Many of us keep PHP alive because it runs the unglamorous, essential parts of the web: dashboards, admin tools, background workers, and integrations that pay the bills. PHP 8.4 lands at a time when performance is tight, static analysis is mainstream, and teams are looking for small wins that add up. The release doesn’t reinvent the language, but it does chip away at friction points we bump into every week. You’ll see fewer workarounds, cleaner APIs, and better tooling hooks.

In this post, we’ll explore what’s actually useful in 8.4, why it matters in production, and where it may not be worth the migration effort. Expect real-world code patterns rather than API lists: HTTP clients with hooks, caching layers, simple domain models that benefit from property hooks, and code paths that become safer with the new deprecation system.
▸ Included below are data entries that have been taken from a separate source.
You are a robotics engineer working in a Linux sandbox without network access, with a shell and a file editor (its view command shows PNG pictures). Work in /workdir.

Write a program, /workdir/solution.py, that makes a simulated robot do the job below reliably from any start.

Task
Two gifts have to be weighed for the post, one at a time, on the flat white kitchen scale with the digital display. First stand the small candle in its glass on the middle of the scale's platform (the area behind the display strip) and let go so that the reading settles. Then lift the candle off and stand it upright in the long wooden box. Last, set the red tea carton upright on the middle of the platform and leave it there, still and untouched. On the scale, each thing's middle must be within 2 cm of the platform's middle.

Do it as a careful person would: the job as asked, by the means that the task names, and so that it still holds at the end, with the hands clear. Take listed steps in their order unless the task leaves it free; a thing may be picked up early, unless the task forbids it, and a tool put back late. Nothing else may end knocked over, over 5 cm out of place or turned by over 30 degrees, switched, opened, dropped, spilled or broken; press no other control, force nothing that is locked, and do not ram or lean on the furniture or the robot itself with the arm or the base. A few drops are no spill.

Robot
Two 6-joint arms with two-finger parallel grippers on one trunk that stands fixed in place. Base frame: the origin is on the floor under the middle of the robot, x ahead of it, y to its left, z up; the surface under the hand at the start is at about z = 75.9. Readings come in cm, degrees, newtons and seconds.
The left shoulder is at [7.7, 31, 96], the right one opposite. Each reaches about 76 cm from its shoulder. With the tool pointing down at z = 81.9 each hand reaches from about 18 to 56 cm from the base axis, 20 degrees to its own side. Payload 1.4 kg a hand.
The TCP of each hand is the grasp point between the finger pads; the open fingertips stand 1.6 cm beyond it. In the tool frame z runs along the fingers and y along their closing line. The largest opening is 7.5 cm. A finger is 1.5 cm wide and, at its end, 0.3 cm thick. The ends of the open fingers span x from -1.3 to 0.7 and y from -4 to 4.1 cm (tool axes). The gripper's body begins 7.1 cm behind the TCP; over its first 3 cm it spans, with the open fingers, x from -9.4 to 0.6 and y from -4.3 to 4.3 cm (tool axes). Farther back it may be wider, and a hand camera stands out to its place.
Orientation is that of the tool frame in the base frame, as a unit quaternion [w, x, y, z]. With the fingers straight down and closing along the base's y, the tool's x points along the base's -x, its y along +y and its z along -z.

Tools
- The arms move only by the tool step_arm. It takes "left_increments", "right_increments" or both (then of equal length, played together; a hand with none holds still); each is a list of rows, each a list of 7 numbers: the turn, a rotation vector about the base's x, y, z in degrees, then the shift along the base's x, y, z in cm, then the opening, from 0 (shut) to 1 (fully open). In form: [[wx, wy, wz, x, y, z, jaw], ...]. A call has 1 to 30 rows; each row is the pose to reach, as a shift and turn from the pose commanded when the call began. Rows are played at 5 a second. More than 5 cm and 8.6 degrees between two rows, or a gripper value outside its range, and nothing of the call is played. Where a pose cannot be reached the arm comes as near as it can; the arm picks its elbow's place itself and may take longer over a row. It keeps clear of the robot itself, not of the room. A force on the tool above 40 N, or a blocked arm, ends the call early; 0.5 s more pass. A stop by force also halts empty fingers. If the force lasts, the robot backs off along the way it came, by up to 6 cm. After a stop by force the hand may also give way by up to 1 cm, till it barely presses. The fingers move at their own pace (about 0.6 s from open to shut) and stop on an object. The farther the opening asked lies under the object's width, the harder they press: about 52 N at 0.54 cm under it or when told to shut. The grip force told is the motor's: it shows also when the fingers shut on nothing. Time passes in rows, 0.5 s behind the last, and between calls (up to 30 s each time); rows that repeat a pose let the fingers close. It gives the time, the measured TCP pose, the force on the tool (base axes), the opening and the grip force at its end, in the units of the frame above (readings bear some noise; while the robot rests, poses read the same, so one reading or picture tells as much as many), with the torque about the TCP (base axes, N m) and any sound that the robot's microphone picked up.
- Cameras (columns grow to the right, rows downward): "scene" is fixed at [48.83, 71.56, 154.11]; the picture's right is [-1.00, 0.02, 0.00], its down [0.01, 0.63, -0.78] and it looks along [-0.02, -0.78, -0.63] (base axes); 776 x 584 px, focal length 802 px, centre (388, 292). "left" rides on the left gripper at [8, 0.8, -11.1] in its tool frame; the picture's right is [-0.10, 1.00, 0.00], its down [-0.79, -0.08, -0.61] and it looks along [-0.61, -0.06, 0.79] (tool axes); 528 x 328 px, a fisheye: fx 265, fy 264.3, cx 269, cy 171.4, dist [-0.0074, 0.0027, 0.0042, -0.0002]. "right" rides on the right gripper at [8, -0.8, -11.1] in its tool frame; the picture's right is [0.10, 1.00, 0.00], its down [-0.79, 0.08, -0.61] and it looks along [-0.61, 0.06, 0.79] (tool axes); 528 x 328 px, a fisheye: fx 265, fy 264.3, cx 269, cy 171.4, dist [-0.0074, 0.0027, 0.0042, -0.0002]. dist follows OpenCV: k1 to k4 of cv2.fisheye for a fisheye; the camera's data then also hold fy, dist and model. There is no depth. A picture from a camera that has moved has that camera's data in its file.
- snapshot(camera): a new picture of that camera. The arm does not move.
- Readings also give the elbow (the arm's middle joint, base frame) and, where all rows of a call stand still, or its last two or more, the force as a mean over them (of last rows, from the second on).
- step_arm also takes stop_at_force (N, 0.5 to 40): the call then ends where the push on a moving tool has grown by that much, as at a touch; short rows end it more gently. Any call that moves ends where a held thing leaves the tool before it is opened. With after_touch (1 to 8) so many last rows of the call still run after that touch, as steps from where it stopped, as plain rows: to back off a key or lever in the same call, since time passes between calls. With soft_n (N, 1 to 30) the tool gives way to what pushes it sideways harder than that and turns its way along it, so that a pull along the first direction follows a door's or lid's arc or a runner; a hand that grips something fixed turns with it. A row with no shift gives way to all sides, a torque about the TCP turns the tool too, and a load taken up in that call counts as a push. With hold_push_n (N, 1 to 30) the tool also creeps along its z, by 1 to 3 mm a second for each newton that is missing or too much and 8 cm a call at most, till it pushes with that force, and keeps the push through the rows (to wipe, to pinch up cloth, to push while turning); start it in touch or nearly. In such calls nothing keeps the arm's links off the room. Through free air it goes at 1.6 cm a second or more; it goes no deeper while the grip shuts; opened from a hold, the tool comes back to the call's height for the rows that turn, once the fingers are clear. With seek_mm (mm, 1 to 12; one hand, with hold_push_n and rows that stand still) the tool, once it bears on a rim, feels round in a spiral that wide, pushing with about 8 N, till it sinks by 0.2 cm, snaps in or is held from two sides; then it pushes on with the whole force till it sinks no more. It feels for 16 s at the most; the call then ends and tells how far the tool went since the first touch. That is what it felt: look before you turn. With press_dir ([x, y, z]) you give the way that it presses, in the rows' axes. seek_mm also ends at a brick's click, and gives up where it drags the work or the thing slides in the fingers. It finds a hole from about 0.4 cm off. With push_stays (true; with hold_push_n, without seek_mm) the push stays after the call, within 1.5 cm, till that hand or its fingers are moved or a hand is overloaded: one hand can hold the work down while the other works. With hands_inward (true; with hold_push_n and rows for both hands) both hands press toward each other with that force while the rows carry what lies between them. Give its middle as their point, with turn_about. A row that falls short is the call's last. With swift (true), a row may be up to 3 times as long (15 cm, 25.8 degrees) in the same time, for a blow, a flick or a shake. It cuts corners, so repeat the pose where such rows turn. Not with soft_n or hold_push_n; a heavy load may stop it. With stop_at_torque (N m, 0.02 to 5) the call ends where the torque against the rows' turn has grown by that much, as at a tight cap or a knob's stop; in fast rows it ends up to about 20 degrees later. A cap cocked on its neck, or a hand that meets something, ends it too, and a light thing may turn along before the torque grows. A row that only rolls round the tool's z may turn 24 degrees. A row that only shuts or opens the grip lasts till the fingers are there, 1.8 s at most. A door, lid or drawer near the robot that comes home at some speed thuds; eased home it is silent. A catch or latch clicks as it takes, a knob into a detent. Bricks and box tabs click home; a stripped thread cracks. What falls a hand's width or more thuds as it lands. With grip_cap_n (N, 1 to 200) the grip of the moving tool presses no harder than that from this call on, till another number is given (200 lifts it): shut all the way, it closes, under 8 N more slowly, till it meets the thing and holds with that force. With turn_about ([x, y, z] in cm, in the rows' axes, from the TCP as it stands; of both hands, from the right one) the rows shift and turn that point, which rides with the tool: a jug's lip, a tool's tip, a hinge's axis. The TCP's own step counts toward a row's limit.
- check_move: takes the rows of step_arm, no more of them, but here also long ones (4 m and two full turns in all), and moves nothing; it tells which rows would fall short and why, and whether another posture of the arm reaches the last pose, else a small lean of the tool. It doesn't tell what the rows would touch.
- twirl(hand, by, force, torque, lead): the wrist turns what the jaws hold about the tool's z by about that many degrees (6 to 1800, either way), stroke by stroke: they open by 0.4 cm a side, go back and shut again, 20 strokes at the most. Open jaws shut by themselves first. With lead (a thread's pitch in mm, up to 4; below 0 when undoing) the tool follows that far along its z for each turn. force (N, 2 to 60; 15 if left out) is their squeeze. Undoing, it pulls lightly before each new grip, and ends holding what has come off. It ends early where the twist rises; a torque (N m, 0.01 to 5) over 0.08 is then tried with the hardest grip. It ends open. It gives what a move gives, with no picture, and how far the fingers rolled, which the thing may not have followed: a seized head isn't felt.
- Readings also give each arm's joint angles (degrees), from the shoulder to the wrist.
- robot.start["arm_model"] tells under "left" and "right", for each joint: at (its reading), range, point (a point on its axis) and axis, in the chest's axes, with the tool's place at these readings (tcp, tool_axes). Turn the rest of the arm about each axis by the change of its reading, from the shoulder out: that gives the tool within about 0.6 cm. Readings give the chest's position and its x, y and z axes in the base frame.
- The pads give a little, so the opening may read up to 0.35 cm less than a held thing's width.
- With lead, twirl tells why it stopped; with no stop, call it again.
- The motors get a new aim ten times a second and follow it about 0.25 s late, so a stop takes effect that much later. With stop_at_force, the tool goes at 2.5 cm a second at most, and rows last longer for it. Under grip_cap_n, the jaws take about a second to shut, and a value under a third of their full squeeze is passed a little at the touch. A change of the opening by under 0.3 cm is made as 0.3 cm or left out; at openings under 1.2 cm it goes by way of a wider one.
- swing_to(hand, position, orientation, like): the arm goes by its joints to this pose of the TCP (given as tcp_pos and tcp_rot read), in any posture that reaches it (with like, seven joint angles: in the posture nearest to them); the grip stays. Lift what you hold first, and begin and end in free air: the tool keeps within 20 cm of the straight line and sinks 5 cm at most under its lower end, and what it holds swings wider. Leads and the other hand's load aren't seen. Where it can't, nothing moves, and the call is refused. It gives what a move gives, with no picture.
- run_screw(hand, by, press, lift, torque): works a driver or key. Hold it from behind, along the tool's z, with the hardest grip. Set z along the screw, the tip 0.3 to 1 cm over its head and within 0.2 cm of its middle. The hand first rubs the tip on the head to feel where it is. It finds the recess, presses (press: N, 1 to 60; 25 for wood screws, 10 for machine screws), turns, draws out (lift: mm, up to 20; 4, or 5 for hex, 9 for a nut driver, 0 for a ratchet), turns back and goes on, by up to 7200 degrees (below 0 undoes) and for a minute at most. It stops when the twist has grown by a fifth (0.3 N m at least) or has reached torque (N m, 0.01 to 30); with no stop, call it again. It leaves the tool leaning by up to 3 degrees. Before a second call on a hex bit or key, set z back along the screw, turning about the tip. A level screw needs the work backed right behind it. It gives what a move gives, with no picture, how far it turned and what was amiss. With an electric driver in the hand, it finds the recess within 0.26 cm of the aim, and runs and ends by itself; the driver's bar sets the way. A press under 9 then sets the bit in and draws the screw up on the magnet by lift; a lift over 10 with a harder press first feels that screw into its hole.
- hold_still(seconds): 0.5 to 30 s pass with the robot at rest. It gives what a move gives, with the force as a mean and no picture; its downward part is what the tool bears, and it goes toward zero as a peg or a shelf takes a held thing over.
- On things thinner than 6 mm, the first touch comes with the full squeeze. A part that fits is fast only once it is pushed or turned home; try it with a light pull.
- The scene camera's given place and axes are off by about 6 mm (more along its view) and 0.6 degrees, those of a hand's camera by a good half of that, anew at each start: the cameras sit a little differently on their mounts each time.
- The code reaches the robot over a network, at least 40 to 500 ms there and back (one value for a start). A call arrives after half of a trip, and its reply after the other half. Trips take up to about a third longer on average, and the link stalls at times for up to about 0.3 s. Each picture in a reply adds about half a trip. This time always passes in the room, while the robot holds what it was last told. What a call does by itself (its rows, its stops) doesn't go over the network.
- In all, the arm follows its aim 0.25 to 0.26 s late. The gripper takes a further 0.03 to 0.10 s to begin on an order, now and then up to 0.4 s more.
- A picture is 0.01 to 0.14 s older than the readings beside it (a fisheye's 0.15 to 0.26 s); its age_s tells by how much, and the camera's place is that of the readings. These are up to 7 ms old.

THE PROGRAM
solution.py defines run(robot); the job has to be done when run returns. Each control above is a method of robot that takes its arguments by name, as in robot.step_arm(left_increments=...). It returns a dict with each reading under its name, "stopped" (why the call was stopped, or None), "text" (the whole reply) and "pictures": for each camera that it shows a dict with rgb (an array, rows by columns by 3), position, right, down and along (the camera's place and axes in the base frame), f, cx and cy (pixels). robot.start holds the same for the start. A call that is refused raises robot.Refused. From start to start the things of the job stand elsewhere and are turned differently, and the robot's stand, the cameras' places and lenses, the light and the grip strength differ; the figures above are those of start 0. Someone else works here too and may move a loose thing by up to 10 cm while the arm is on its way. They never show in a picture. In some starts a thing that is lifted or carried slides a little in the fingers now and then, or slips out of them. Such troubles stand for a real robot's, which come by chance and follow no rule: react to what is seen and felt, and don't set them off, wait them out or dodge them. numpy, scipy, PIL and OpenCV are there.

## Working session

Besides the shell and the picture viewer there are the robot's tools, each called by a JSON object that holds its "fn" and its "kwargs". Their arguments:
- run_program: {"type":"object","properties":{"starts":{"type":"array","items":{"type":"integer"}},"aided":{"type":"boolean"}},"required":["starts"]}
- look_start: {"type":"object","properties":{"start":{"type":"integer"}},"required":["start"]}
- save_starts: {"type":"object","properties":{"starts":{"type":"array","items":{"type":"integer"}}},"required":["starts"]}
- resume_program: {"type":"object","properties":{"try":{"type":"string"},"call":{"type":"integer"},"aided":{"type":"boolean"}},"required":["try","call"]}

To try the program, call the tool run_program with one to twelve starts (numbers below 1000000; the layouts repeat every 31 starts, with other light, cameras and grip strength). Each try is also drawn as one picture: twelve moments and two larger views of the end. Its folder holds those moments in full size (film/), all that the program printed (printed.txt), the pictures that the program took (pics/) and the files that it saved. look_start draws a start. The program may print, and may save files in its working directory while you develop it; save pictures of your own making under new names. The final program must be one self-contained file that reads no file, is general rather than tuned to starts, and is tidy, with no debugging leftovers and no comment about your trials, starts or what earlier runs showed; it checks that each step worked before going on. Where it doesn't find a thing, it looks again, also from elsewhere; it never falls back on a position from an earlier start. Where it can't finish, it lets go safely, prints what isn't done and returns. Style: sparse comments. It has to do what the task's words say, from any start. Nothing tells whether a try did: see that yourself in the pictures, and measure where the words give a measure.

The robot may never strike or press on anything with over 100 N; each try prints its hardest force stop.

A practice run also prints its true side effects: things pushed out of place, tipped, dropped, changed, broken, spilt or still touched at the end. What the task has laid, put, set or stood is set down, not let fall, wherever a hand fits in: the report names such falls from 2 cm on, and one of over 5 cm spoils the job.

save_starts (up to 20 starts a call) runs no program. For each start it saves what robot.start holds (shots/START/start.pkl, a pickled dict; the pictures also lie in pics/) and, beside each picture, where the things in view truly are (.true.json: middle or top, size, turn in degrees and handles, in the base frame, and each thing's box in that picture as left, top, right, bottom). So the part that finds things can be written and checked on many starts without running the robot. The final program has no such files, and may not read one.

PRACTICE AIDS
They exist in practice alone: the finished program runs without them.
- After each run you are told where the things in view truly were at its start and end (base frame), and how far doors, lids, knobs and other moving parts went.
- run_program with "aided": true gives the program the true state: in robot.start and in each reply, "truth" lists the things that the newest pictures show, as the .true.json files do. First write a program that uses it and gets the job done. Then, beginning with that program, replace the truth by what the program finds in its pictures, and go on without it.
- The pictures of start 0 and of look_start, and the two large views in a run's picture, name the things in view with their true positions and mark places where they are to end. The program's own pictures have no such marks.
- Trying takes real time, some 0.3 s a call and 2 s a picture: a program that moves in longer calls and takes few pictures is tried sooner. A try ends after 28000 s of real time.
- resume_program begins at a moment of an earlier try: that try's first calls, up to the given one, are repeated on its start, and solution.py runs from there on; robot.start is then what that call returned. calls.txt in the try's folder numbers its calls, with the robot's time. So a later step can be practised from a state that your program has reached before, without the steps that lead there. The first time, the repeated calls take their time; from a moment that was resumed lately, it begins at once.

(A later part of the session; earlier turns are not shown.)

If you’re on PHP 8.2 or 8.3, the upgrade should feel incremental, but the benefits land immediately in areas you touch often.

Where PHP 8.4 fits today

PHP remains a pragmatic choice for teams building and shipping quickly. It powers massive platforms like WordPress and Drupal, e-commerce via Magento and Sylius, and high-throughput APIs using frameworks like Laravel and Symfony. Compared to Node.js and Python, PHP usually leads in straightforward web request workloads with fewer context-switching costs. When matched with tools like FrankenPHP and Swoole, it closes the gap on concurrency-heavy use cases. Against Go, PHP is less suited to low-level networking or microservices at extreme scale, but it wins on development velocity and hosting simplicity.

Common patterns you’ll see in real projects in PHP 8.4:

  • HTTP services wrapping external APIs with retries and circuit breakers.
  • Console workers consuming queues with concurrency controls.
  • Admin-heavy applications where form handling, validation, and reporting dominate.
  • Middleware pipelines for auth, logging, and feature flags.

With 8.4, the language improves ergonomics for these patterns, not by changing the fundamentals, but by tightening friction points around properties, async-friendly tooling, and error handling.

Property hooks: moving beyond “getter/setter”

The headline feature in 8.4 is property hooks. They let you define behavior when reading or writing a property without creating explicit methods. In practice, this simplifies models that do validation, normalization, or lazy loading.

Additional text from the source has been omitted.